I ate dinner at a touristy bar with photos of the food on the menu. Always a fatal mistake, but I was distracted and in a hurry to get the night over and done with. A wilted salad and two glasses of wine later, I paid the bill and went back to my hotel. On the way, I texted Lacey asking who’d be in the house tomorrow, explaining that it would be good to identify who was speaking so that we could understand the audio we got. She replied quickly, saying that she’d be off from 9 a.m. until 6 p.m., when she’d be back at the flat. When she was off, a girl came in the morning to make Janine’s breakfast and quickly tidy the house, but there shouldn’t be anyone else around until the evening. Madame likes to spend Thursdays at home relaxing. She says it’s nice to have her house to herself. Sometimes she gets her nails done, or her hairdresser comes. I tidy everything up again when I get back.
It didn’t seem like Janine needed to designate a full day every week to relax when her entire life revolved around that singular pursuit, but it kept her at home where I wanted her, so I was glad that she prioritised self-care so rigorously.
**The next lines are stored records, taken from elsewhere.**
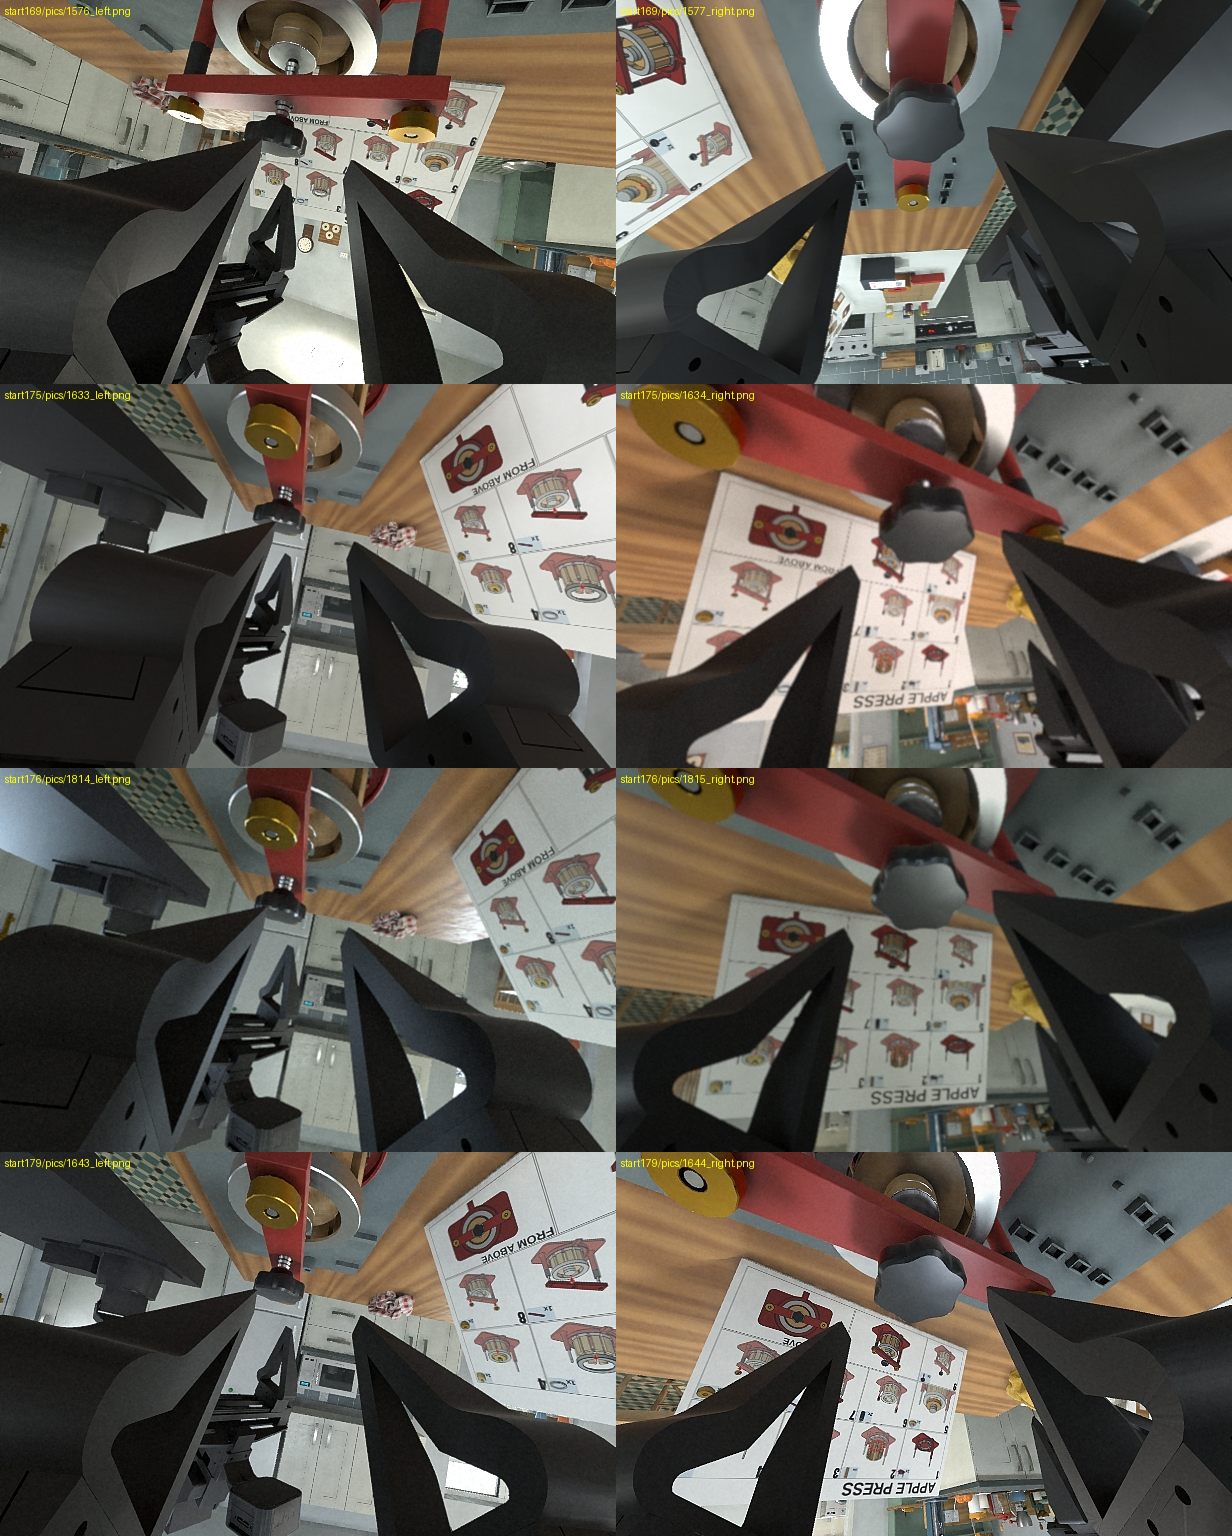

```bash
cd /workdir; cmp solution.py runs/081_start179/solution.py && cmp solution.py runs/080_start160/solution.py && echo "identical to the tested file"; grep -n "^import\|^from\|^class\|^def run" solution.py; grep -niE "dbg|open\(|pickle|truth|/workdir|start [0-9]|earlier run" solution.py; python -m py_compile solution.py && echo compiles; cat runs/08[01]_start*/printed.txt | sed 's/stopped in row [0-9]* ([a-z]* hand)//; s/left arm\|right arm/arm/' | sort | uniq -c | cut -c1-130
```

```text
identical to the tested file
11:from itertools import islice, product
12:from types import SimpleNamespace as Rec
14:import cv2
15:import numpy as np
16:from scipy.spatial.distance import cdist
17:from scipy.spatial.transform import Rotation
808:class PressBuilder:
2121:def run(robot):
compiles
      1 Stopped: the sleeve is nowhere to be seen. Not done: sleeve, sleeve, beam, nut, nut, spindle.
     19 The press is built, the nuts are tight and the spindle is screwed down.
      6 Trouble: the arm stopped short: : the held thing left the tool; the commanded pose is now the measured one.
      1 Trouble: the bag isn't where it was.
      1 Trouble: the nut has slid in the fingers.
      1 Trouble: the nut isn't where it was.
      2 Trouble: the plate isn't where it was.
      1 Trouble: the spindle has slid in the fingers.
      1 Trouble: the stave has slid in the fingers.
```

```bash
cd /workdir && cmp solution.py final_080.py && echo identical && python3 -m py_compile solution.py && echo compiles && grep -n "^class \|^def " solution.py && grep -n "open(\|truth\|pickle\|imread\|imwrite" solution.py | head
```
I got into bed at 11 p.m., which was ridiculously early for me. The morning people won the battle long ago, but I still resisted their pull, normally going to bed at 2 a.m. and rising no earlier than 11 a.m. whenever possible. But I was keen to get the night over and done with, like a child who is waiting for Santa and forces sleep only so that they can wake up to presents. But I couldn’t sleep. Pete hadn’t sent me a message in sixteen hours, and I lay in bed with the dawning realisation that if he didn’t get in touch soon, I would have no chance to kill Janine tomorrow. And after tomorrow, this particular plan would be unworkable and I’d have to start at the beginning. I tried listening to a calming soundtrack of waves hitting a beach, but it only made me need to pee. I did the breathing exercises I’d taught myself years before, but they couldn’t quash the butterflies bouncing around somewhere below my ribcage. At 2 a.m., I got up and recorded a voice message for Pete. I went up an octave, in order to sound younger than I was, and adopted a suitably shaky tone.